How equivalent this is to ACLs depends on what "provenance" means here.

One of the strategies with capabilities is that I do not hand you the capability that I own to X. Instead, I create a proxy Y that can make requests of X, and then hand you the capability to make requests of Y.

If I later stop Y, you lose access.

This can be viewed as a kind of provenance. The history of how the access came to be is reflected in the actual capability. The downside, obviously, is that we've added overhead. But this strategy can allow us to do a number of interesting things. Like split an existing capability into multiple finer grained ones.

naasking 18 hours ago | parent [-]

"Construct proxy" need not be a primitive in the core system though. If message passing is the only means of communication, then interposition to create facets or attenuate permissions naturally follows. This works with ACLs too. All you need to do is restrict the rights amplification authority to discriminate what a capability actually points to, but this is a rights amplification operation and so should itself be a capability that's closely held. DCCS did this right, IIRC.

btilly 17 hours ago | parent [-]

Yes.
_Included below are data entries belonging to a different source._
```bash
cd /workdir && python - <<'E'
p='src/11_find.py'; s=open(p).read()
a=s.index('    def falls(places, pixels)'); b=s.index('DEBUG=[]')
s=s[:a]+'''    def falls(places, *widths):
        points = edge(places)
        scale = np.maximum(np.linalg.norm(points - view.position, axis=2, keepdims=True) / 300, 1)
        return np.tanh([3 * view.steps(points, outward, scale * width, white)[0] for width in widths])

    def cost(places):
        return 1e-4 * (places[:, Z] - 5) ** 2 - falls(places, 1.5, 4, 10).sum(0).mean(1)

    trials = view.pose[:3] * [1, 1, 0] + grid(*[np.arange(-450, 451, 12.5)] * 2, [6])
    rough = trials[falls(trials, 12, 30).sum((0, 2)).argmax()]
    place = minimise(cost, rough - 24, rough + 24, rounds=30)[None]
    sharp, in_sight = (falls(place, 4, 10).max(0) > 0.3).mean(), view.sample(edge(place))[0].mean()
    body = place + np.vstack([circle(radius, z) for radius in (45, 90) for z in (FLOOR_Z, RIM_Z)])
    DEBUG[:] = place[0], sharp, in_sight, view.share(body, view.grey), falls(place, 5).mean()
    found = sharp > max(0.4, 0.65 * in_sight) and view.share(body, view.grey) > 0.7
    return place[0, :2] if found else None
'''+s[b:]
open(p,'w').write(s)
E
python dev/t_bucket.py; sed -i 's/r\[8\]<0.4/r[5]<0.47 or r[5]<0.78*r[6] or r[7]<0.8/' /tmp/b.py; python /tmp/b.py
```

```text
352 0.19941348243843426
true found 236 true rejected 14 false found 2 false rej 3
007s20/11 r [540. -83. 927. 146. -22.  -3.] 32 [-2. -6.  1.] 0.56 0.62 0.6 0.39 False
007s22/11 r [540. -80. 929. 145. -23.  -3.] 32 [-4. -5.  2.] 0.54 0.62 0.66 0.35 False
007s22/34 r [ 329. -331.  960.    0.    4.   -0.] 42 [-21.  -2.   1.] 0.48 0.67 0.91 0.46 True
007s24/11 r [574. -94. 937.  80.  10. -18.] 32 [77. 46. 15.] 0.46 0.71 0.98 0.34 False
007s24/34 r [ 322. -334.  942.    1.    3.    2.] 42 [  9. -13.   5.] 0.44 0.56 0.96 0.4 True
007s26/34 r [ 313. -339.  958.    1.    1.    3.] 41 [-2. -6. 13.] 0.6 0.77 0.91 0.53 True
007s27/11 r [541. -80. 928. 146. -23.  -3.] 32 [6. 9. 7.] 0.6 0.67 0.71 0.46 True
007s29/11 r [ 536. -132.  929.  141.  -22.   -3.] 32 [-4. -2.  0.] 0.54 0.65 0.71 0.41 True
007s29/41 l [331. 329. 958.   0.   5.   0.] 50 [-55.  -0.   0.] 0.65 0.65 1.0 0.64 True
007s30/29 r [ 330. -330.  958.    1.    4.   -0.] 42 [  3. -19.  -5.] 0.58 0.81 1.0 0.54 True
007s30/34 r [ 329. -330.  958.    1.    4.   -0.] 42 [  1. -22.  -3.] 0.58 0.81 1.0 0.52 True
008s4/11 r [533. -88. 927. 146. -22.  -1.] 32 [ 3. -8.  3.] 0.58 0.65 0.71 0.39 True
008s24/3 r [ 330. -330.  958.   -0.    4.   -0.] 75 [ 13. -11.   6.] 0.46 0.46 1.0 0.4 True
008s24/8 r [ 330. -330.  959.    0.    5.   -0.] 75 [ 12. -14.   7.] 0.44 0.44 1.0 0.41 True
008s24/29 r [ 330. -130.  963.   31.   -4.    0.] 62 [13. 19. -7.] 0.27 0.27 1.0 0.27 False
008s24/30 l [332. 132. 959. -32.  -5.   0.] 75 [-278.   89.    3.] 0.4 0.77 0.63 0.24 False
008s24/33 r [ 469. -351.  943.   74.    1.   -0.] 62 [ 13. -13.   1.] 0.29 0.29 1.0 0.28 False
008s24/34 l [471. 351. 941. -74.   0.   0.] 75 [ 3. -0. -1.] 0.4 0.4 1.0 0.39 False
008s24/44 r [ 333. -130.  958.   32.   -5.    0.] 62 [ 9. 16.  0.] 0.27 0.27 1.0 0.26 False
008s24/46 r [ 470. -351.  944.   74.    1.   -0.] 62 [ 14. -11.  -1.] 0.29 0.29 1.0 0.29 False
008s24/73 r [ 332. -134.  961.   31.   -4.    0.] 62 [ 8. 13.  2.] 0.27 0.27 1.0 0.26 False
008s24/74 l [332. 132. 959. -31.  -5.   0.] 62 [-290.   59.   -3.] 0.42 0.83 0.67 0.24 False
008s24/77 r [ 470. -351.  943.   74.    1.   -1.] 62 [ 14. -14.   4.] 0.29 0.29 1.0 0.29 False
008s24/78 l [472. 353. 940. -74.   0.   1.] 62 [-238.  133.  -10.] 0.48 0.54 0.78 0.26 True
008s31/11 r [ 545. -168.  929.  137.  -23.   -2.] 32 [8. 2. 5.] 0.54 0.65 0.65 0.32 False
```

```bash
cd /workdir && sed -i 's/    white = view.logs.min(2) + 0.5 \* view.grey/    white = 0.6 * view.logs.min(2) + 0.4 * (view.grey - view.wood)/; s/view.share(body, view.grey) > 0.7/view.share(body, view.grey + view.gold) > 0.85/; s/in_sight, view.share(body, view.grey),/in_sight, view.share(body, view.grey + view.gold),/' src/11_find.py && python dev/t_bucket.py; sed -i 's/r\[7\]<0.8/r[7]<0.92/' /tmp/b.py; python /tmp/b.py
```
Just as we can build an ACL on a capability system, we can build a capability system on an ACL.

But this approach is more natural in a capability system. You have to write software differently for dealing with "I got permission through an ACL" versus "I got information through a capability". So when the default expectation is, "I get a capability," the right abstraction is already there for "...and this capability has something more behind it."